The International Conference on Machine Learning ICML took place this year in Europe, in the beautiful city of Stockholm from 10th to 15th of July. This is one of the two premiere conferences (within NIPS) on Artificial Intelligence research, and the numbers indicate the magnitude of the event: 612 accepted papers out of 2473 submissions, 9 tutorial and 67 workshop sessions on the latest advances in all disciplines of machine learning. One of the most intriguing workshop was about machine intelligence capable of writing software code for complex procedural behavior.
I wrote it on https://labs.hybris.com/2018/08/28/program-induction-and-synthesis-at-icml-2018/
Can we teach computers to write code? This is the question that brings out an entire branch of research specialized in program synthesis. Programming is a demanding task that requires extensive knowledge, experience and not a frivolous degree of creativity.

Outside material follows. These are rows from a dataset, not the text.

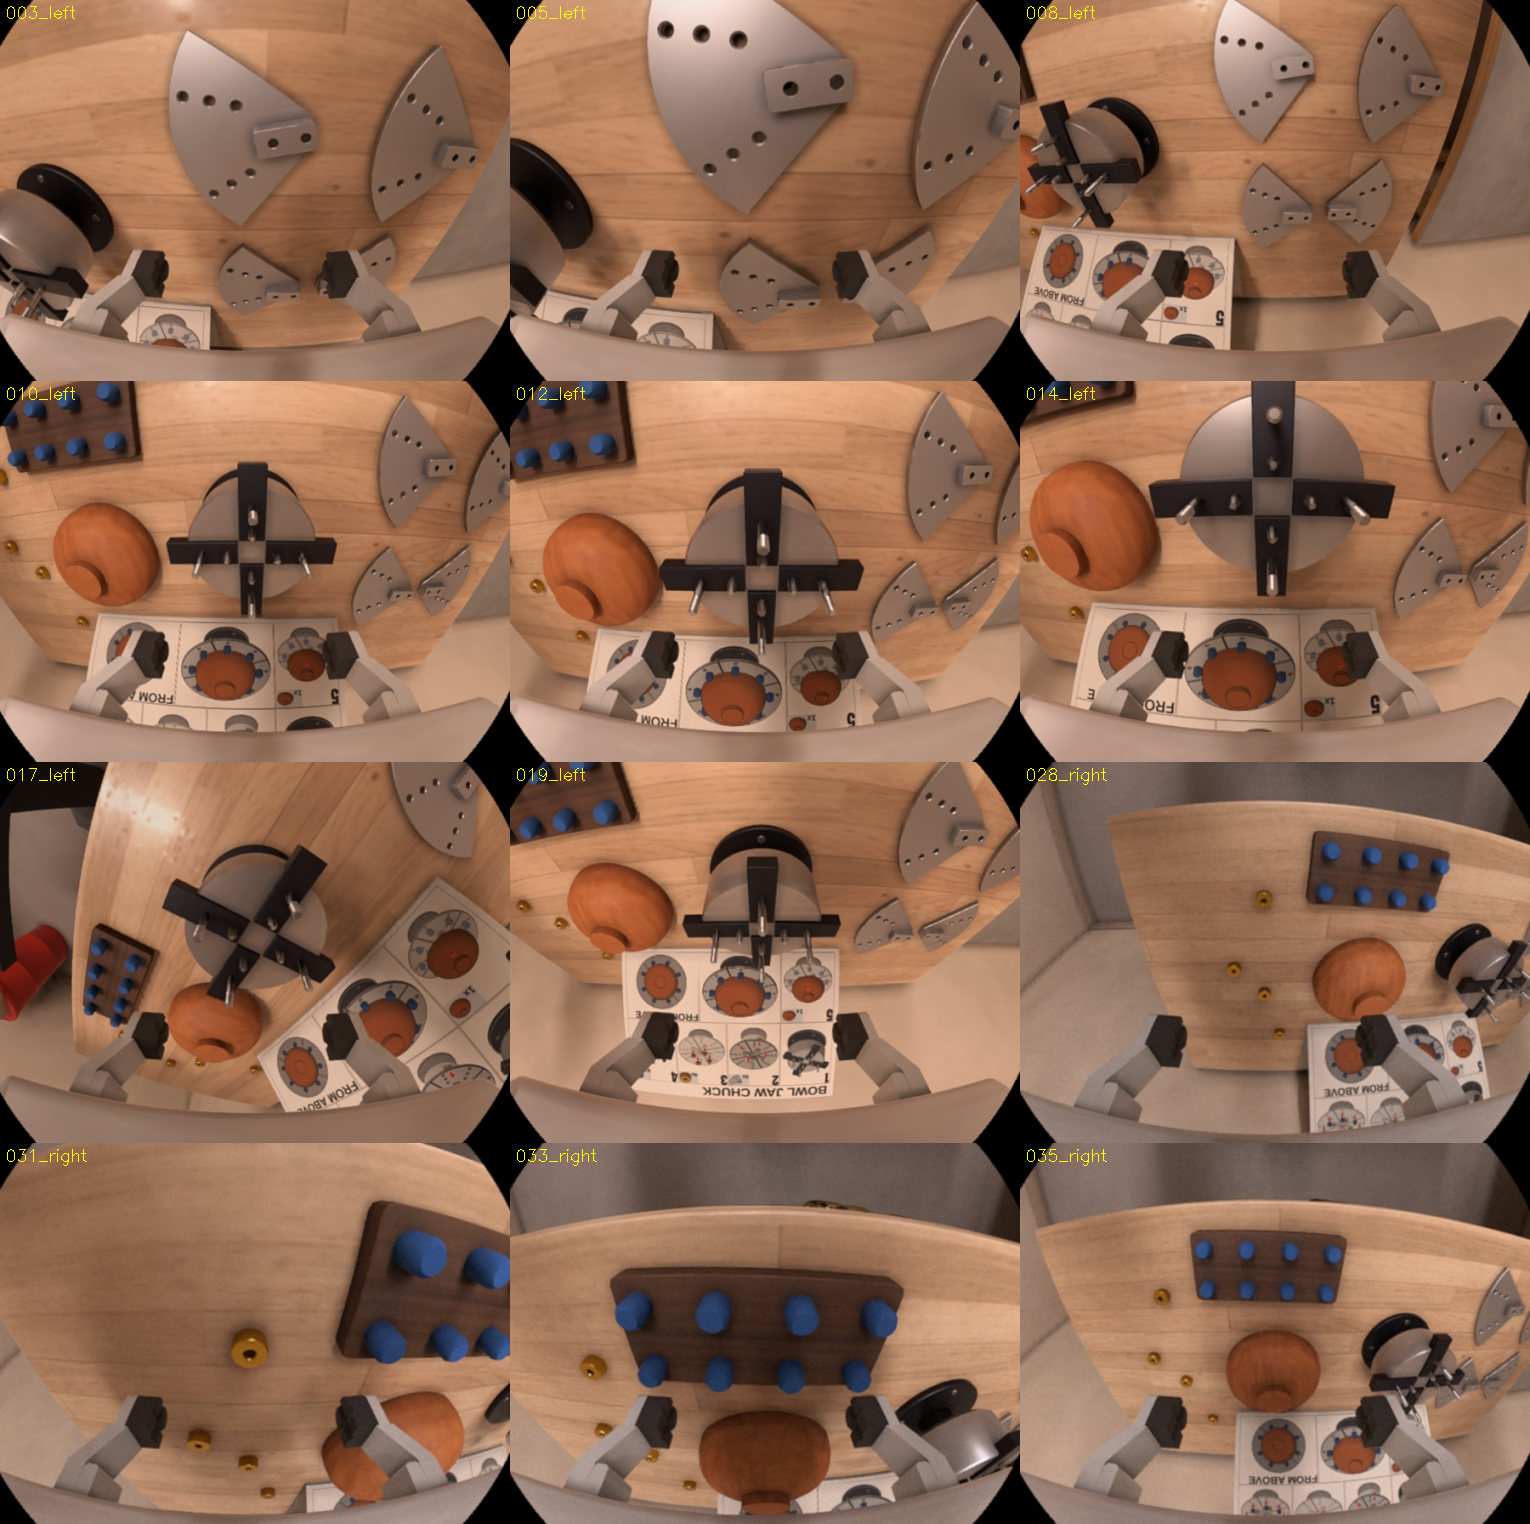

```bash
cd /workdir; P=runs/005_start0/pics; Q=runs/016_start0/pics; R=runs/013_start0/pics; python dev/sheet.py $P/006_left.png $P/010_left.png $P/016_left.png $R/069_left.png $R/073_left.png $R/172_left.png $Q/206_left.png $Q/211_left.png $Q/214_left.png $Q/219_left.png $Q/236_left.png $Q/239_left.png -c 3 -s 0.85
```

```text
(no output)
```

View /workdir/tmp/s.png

Despite the premises that discourage any form of automation, machine learning can reshape the way software is developed. That could be seen as a giant step comparable to the transition of punch cards in the ’60s in favor of magnetic tapes. New programming systems could enable non-programmers to produce correct, cheap, safe and efficient software, opening new automation horizons even for not yet foreseeable purposes.
Curious on what does it feel like? Try to describe a problem in plain English and translate it in a routine in your favorite programming language. Let’s have a look on this sample:
You are given a number var0. You have to set var2 to 2. If var0-2 is divisible by 3 you have to set var1 to 1, otherwise you have to set var1 to zero. For each var3 between 1 and var0-1, if var2 is less than var0 you have to, add var3*3+2 to var2, if var0-var2 is greater than or equal to zero and var0-var2 is divisible by 3 add 1 to var1; otherwise you have to break from the enclosing loop. You have to return var1.

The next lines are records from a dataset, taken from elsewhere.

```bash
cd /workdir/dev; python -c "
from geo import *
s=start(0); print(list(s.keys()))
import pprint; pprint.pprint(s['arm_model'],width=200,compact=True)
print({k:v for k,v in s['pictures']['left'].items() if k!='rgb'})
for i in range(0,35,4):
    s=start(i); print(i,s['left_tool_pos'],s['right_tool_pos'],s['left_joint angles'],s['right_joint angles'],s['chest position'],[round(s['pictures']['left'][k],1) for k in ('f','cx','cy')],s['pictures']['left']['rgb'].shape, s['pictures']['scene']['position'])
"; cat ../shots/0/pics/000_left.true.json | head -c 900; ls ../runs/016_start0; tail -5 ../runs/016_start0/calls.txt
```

As you might have noticed, this is a detailed description of an algorithm. Natural language lacks of precise semantics necessary for describing concepts with mathematic granularity, this is why the generated code looks less amusing than the original (natural) code:
Likewise ML tasks detect patterns, a program synthesis task aims to solve problems that might be identified as a composition of basic programming primitives, such as conditional operators, loop controls and even recursions and used for generating specific program trees.

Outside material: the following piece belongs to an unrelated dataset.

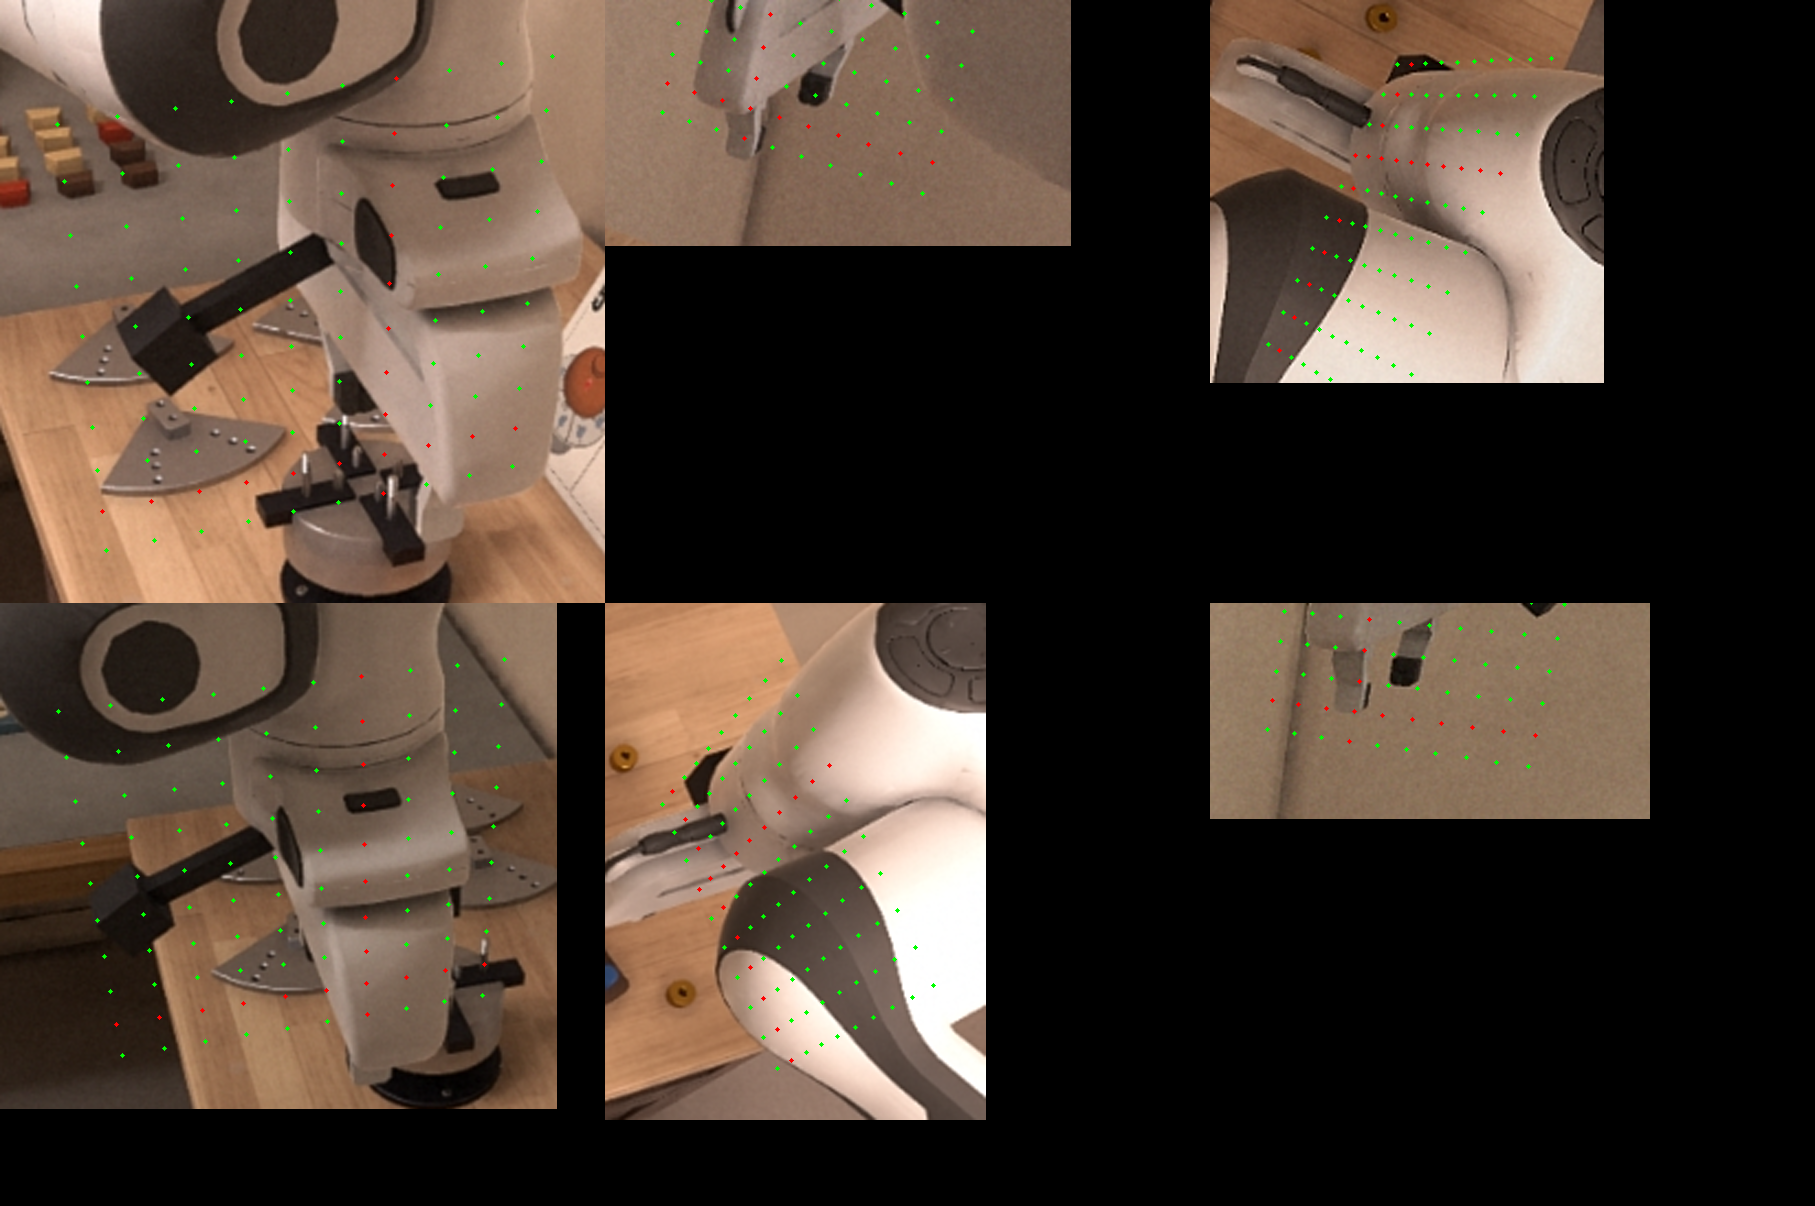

Generating code is a extremely challenging problem and the output’s goodness is still very limited by using existing approaches. One discrepancy in the flow above settle in the different nature of the encoded solution (generally neural networks) and generated code. Neural networks lay in the differentiable realm (gradient-based training) while source code generation belongs to the discrete parish, because of its rigorous grammar and intolerance to typos. If you want to get hands dirty on it, it is now available a public dataset for training your system on software programming.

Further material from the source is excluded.